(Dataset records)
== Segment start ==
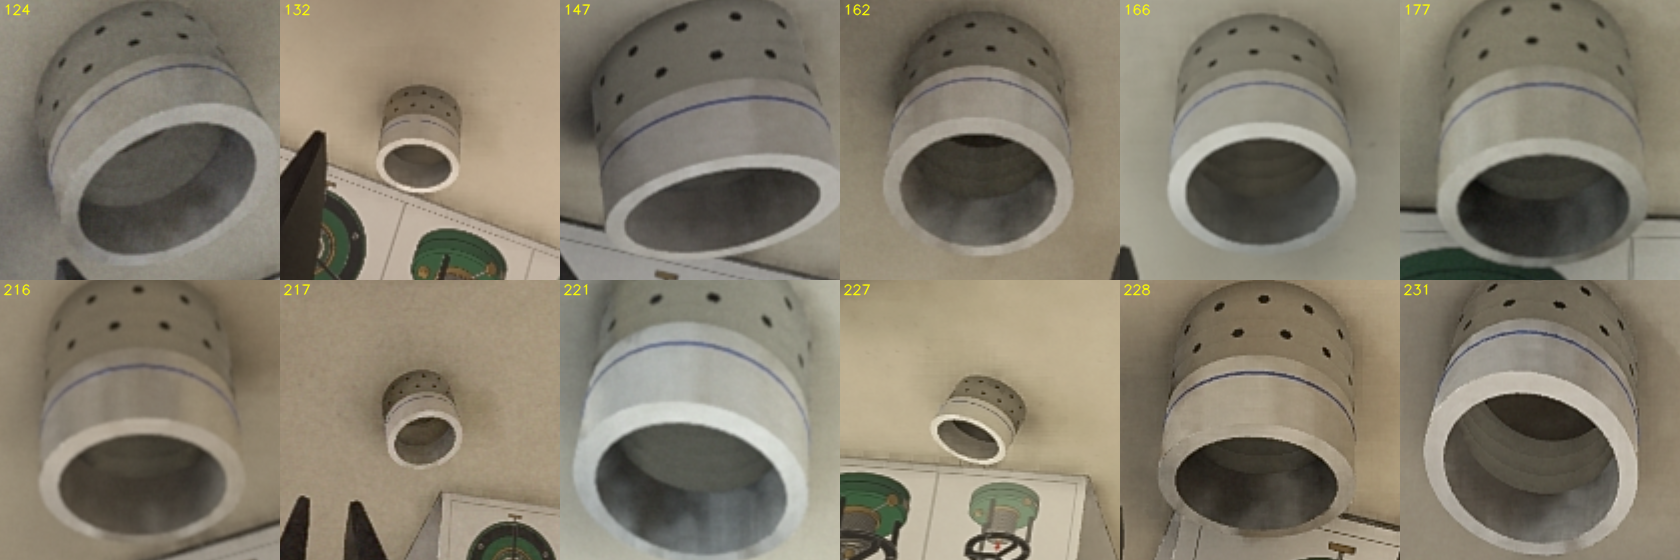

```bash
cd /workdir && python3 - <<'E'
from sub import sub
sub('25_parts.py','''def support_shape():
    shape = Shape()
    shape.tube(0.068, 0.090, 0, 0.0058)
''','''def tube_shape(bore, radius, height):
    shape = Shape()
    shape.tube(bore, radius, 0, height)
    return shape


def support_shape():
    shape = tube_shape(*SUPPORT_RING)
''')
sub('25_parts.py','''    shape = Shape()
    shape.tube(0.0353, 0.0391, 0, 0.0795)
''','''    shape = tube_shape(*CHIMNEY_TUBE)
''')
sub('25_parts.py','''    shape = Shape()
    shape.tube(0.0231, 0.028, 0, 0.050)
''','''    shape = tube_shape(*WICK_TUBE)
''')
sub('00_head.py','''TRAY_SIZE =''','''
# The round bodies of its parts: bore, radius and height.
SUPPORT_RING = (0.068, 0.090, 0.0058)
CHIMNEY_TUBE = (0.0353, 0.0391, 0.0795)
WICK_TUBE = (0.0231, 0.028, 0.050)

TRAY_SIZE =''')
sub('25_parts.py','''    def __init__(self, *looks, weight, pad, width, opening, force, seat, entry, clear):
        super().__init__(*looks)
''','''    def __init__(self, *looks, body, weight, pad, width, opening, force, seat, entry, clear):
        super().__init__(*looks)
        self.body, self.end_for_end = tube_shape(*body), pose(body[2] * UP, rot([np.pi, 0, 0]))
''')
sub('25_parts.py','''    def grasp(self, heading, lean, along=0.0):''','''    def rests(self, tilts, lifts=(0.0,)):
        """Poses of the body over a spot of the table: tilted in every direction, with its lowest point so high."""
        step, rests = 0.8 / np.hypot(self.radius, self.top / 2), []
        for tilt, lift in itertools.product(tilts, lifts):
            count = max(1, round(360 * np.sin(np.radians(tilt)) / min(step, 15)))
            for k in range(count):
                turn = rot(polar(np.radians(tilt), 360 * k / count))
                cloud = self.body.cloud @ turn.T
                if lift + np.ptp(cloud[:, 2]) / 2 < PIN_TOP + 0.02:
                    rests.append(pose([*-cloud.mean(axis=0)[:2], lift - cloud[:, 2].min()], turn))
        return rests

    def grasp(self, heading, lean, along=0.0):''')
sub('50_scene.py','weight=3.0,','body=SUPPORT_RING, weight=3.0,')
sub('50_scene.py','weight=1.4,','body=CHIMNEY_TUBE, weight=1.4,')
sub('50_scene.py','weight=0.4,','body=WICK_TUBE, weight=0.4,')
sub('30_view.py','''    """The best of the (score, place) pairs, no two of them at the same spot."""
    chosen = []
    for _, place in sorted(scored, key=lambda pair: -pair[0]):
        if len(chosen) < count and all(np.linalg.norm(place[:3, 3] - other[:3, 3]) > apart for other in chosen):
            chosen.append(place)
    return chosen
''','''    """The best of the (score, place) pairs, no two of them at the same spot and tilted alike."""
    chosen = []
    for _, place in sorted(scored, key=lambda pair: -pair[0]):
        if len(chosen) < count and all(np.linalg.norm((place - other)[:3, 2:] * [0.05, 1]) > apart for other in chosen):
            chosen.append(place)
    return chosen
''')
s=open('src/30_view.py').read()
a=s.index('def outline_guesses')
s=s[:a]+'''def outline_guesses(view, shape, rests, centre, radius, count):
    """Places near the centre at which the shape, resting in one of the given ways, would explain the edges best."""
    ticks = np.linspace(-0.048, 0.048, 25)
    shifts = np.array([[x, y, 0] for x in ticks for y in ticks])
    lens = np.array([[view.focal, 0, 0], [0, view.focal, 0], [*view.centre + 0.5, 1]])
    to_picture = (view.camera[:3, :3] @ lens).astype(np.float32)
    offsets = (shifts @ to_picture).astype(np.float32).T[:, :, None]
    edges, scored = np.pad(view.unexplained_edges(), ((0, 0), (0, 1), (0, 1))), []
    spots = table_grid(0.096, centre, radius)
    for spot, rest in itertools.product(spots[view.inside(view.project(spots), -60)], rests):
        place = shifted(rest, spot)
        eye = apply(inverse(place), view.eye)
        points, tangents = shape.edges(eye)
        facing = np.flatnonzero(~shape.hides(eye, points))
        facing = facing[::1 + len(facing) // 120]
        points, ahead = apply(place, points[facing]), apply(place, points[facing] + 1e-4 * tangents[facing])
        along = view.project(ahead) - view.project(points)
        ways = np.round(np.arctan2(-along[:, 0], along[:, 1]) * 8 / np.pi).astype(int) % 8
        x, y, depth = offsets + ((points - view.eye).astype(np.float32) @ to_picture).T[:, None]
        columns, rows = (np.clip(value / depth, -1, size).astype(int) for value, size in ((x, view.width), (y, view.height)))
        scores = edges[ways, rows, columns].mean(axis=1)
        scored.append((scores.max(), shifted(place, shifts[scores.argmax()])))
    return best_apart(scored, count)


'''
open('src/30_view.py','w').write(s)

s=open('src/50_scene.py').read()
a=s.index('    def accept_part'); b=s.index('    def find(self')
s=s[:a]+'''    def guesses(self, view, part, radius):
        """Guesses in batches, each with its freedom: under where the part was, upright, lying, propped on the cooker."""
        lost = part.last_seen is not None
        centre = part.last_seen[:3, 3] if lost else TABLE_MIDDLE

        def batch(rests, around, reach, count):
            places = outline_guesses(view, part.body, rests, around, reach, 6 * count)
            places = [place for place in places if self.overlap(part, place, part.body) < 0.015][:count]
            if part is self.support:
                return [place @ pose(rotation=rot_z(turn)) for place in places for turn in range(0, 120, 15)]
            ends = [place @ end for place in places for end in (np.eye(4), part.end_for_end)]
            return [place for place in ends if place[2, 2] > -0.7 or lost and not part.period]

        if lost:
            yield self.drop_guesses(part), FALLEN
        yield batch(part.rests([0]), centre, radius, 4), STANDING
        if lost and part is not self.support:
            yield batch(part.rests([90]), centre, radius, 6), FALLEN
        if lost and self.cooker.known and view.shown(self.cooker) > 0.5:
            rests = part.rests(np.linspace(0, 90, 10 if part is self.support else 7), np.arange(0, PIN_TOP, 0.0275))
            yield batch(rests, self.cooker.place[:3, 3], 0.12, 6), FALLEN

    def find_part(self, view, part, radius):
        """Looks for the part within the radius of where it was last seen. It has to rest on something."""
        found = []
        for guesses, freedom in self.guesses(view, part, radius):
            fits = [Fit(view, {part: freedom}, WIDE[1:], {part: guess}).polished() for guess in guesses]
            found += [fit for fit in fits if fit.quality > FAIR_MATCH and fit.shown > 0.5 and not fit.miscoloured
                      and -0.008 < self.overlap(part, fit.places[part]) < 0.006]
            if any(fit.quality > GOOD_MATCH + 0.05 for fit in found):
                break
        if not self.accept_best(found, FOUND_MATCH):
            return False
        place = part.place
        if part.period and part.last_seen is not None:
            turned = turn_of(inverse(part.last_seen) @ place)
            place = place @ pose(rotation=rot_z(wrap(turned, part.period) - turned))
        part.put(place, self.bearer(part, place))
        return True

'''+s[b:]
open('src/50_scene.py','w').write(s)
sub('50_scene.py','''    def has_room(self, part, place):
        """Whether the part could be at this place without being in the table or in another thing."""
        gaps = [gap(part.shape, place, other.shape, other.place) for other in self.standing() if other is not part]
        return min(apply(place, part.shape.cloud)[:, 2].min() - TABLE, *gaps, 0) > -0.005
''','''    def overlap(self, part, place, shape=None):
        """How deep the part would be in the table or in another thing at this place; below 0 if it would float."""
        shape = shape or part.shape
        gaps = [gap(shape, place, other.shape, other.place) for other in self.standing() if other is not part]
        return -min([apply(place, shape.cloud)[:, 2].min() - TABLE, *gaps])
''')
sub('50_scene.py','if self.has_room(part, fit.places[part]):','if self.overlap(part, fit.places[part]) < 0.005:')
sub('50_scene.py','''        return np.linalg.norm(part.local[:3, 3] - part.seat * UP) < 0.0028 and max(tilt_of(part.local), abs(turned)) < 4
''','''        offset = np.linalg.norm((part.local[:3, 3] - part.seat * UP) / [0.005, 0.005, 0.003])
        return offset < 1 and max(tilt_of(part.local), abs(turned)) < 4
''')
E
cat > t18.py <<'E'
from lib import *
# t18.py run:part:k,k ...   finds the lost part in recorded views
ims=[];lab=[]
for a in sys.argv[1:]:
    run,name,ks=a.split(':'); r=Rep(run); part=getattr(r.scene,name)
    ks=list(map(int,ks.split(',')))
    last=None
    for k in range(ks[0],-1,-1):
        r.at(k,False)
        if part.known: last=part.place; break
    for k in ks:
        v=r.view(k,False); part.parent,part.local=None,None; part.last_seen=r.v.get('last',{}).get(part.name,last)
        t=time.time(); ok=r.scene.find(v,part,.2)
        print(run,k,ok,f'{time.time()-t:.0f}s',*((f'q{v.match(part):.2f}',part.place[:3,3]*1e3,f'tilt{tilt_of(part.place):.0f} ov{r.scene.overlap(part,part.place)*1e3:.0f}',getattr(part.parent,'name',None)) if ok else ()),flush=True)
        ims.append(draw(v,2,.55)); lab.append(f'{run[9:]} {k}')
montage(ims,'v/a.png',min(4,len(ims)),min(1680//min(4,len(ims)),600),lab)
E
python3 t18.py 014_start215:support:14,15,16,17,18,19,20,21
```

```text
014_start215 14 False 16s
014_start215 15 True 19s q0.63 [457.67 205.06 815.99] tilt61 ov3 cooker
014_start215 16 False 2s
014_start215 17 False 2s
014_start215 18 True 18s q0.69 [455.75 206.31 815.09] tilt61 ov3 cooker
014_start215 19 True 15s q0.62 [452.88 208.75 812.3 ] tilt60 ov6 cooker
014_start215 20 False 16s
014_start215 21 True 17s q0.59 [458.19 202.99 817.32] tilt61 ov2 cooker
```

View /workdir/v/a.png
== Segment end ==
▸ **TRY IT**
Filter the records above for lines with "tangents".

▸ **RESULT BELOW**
        points, tangents = shape.edges(eye)
        points, ahead = apply(place, points[facing]), apply(place, points[facing] + 1e-4 * tangents[facing])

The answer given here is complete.